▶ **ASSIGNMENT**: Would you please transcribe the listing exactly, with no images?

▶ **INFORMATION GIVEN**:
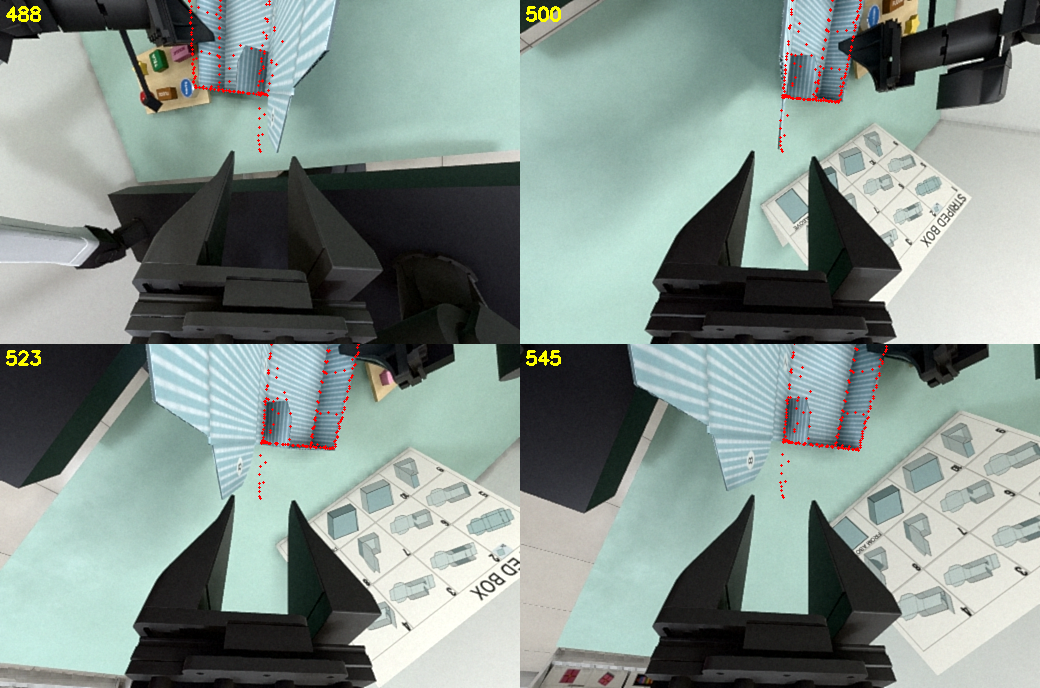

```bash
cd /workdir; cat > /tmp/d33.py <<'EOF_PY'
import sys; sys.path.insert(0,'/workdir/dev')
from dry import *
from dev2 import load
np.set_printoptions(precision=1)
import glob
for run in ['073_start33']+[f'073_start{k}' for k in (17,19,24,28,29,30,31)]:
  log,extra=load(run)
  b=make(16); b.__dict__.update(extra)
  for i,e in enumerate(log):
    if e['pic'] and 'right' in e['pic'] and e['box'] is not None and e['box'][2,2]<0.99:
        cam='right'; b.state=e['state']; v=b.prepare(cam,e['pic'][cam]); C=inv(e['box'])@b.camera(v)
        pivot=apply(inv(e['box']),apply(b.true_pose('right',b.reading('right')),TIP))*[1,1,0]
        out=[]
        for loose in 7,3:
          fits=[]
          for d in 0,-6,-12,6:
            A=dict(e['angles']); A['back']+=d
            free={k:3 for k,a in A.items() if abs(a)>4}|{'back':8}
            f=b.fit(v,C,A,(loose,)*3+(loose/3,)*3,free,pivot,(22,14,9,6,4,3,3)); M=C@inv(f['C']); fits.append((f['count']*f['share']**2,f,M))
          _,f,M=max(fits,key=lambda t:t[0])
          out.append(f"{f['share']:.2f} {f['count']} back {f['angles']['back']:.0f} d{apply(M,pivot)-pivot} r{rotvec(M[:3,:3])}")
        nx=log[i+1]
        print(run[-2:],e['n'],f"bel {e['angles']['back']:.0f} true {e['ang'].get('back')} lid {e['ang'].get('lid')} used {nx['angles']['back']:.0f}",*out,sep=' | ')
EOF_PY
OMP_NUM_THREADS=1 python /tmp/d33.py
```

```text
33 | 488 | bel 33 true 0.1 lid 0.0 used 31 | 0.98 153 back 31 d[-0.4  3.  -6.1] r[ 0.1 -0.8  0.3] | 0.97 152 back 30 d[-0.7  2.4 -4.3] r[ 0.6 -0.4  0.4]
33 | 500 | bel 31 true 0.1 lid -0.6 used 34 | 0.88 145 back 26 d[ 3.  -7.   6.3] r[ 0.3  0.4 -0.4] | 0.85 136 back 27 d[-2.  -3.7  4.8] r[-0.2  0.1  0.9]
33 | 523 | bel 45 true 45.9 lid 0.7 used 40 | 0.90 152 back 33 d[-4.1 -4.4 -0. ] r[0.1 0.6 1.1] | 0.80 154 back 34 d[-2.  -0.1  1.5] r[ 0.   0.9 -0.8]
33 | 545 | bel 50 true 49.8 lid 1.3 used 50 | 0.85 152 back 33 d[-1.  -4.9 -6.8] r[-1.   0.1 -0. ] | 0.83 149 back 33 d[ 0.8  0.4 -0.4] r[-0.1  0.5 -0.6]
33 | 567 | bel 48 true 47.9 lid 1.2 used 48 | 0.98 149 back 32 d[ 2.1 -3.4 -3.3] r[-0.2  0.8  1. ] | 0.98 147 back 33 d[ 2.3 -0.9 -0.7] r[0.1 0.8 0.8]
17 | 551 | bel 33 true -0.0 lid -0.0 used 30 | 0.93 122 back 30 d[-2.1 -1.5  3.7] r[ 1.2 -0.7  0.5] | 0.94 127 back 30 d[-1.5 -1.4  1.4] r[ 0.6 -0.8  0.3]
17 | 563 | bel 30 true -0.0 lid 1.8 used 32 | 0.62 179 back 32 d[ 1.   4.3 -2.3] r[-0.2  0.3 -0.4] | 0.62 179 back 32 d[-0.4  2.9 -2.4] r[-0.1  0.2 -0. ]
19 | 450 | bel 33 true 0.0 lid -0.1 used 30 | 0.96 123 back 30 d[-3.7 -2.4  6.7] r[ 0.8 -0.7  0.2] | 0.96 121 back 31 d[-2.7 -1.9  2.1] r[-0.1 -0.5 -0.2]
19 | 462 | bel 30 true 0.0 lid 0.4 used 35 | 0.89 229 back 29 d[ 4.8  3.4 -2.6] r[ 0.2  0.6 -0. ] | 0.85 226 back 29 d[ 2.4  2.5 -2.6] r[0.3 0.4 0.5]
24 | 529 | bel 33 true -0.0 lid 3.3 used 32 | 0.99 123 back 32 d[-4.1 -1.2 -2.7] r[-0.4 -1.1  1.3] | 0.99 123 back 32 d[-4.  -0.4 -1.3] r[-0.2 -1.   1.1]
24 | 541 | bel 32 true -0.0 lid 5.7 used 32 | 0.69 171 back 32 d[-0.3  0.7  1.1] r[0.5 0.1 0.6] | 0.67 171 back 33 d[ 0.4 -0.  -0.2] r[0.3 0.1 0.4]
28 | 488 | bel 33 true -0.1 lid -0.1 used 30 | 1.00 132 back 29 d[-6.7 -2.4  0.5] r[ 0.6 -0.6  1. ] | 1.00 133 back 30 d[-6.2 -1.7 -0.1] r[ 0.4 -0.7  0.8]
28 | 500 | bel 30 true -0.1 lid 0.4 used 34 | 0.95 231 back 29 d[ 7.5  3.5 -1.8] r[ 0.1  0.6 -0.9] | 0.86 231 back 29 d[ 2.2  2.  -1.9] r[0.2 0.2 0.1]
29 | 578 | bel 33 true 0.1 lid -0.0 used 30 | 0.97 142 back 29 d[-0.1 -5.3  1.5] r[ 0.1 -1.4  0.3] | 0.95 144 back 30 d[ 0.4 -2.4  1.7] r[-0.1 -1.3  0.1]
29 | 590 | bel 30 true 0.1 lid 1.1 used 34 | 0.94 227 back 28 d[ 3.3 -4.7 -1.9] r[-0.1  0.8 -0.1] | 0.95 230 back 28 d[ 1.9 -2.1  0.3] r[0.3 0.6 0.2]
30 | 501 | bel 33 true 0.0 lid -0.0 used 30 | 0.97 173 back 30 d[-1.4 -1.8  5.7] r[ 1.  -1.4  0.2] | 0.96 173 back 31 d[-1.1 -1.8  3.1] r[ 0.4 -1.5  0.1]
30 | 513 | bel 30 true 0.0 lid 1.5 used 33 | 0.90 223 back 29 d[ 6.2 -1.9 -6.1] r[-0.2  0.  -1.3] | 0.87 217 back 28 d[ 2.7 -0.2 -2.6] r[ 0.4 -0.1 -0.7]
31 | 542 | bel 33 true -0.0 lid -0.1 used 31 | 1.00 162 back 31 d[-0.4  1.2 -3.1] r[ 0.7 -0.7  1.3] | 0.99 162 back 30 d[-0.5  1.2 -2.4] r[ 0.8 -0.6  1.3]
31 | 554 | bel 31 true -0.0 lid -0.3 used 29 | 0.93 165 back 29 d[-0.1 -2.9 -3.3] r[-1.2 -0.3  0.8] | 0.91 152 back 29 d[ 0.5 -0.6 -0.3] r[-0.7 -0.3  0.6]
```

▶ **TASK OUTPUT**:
```bash
cd /workdir; cat > /tmp/d33.py <<'EOF_PY'
import sys; sys.path.insert(0,'/workdir/dev')
from dry import *
from dev2 import load
np.set_printoptions(precision=1)
import glob
for run in ['073_start33']+[f'073_start{k}' for k in (17,19,24,28,29,30,31)]:
  log,extra=load(run)
  b=make(16); b.__dict__.update(extra)
  for i,e in enumerate(log):
    if e['pic'] and 'right' in e['pic'] and e['box'] is not None and e['box'][2,2]<0.99:
        cam='right'; b.state=e['state']; v=b.prepare(cam,e['pic'][cam]); C=inv(e['box'])@b.camera(v)
        pivot=apply(inv(e['box']),apply(b.true_pose('right',b.reading('right')),TIP))*[1,1,0]
        out=[]
        for loose in 7,3:
          fits=[]
          for d in 0,-6,-12,6:
            A=dict(e['angles']); A['back']+=d
            free={k:3 for k,a in A.items() if abs(a)>4}|{'back':8}
            f=b.fit(v,C,A,(loose,)*3+(loose/3,)*3,free,pivot,(22,14,9,6,4,3,3)); M=C@inv(f['C']); fits.append((f['count']*f['share']**2,f,M))
          _,f,M=max(fits,key=lambda t:t[0])
          out.append(f"{f['share']:.2f} {f['count']} back {f['angles']['back']:.0f} d{apply(M,pivot)-pivot} r{rotvec(M[:3,:3])}")
        nx=log[i+1]
        print(run[-2:],e['n'],f"bel {e['angles']['back']:.0f} true {e['ang'].get('back')} lid {e['ang'].get('lid')} used {nx['angles']['back']:.0f}",*out,sep=' | ')
EOF_PY
OMP_NUM_THREADS=1 python /tmp/d33.py
```

```text
33 | 488 | bel 33 true 0.1 lid 0.0 used 31 | 0.98 153 back 31 d[-0.4  3.  -6.1] r[ 0.1 -0.8  0.3] | 0.97 152 back 30 d[-0.7  2.4 -4.3] r[ 0.6 -0.4  0.4]
33 | 500 | bel 31 true 0.1 lid -0.6 used 34 | 0.88 145 back 26 d[ 3.  -7.   6.3] r[ 0.3  0.4 -0.4] | 0.85 136 back 27 d[-2.  -3.7  4.8] r[-0.2  0.1  0.9]
33 | 523 | bel 45 true 45.9 lid 0.7 used 40 | 0.90 152 back 33 d[-4.1 -4.4 -0. ] r[0.1 0.6 1.1] | 0.80 154 back 34 d[-2.  -0.1  1.5] r[ 0.   0.9 -0.8]
33 | 545 | bel 50 true 49.8 lid 1.3 used 50 | 0.85 152 back 33 d[-1.  -4.9 -6.8] r[-1.   0.1 -0. ] | 0.83 149 back 33 d[ 0.8  0.4 -0.4] r[-0.1  0.5 -0.6]
33 | 567 | bel 48 true 47.9 lid 1.2 used 48 | 0.98 149 back 32 d[ 2.1 -3.4 -3.3] r[-0.2  0.8  1. ] | 0.98 147 back 33 d[ 2.3 -0.9 -0.7] r[0.1 0.8 0.8]
17 | 551 | bel 33 true -0.0 lid -0.0 used 30 | 0.93 122 back 30 d[-2.1 -1.5  3.7] r[ 1.2 -0.7  0.5] | 0.94 127 back 30 d[-1.5 -1.4  1.4] r[ 0.6 -0.8  0.3]
17 | 563 | bel 30 true -0.0 lid 1.8 used 32 | 0.62 179 back 32 d[ 1.   4.3 -2.3] r[-0.2  0.3 -0.4] | 0.62 179 back 32 d[-0.4  2.9 -2.4] r[-0.1  0.2 -0. ]
19 | 450 | bel 33 true 0.0 lid -0.1 used 30 | 0.96 123 back 30 d[-3.7 -2.4  6.7] r[ 0.8 -0.7  0.2] | 0.96 121 back 31 d[-2.7 -1.9  2.1] r[-0.1 -0.5 -0.2]
19 | 462 | bel 30 true 0.0 lid 0.4 used 35 | 0.89 229 back 29 d[ 4.8  3.4 -2.6] r[ 0.2  0.6 -0. ] | 0.85 226 back 29 d[ 2.4  2.5 -2.6] r[0.3 0.4 0.5]
24 | 529 | bel 33 true -0.0 lid 3.3 used 32 | 0.99 123 back 32 d[-4.1 -1.2 -2.7] r[-0.4 -1.1  1.3] | 0.99 123 back 32 d[-4.  -0.4 -1.3] r[-0.2 -1.   1.1]
24 | 541 | bel 32 true -0.0 lid 5.7 used 32 | 0.69 171 back 32 d[-0.3  0.7  1.1] r[0.5 0.1 0.6] | 0.67 171 back 33 d[ 0.4 -0.  -0.2] r[0.3 0.1 0.4]
28 | 488 | bel 33 true -0.1 lid -0.1 used 30 | 1.00 132 back 29 d[-6.7 -2.4  0.5] r[ 0.6 -0.6  1. ] | 1.00 133 back 30 d[-6.2 -1.7 -0.1] r[ 0.4 -0.7  0.8]
28 | 500 | bel 30 true -0.1 lid 0.4 used 34 | 0.95 231 back 29 d[ 7.5  3.5 -1.8] r[ 0.1  0.6 -0.9] | 0.86 231 back 29 d[ 2.2  2.  -1.9] r[0.2 0.2 0.1]
29 | 578 | bel 33 true 0.1 lid -0.0 used 30 | 0.97 142 back 29 d[-0.1 -5.3  1.5] r[ 0.1 -1.4  0.3] | 0.95 144 back 30 d[ 0.4 -2.4  1.7] r[-0.1 -1.3  0.1]
29 | 590 | bel 30 true 0.1 lid 1.1 used 34 | 0.94 227 back 28 d[ 3.3 -4.7 -1.9] r[-0.1  0.8 -0.1] | 0.95 230 back 28 d[ 1.9 -2.1  0.3] r[0.3 0.6 0.2]
30 | 501 | bel 33 true 0.0 lid -0.0 used 30 | 0.97 173 back 30 d[-1.4 -1.8  5.7] r[ 1.  -1.4  0.2] | 0.96 173 back 31 d[-1.1 -1.8  3.1] r[ 0.4 -1.5  0.1]
30 | 513 | bel 30 true 0.0 lid 1.5 used 33 | 0.90 223 back 29 d[ 6.2 -1.9 -6.1] r[-0.2  0.  -1.3] | 0.87 217 back 28 d[ 2.7 -0.2 -2.6] r[ 0.4 -0.1 -0.7]
31 | 542 | bel 33 true -0.0 lid -0.1 used 31 | 1.00 162 back 31 d[-0.4  1.2 -3.1] r[ 0.7 -0.7  1.3] | 0.99 162 back 30 d[-0.5  1.2 -2.4] r[ 0.8 -0.6  1.3]
31 | 554 | bel 31 true -0.0 lid -0.3 used 29 | 0.93 165 back 29 d[-0.1 -2.9 -3.3] r[-1.2 -0.3  0.8] | 0.91 152 back 29 d[ 0.5 -0.6 -0.3] r[-0.7 -0.3  0.6]
```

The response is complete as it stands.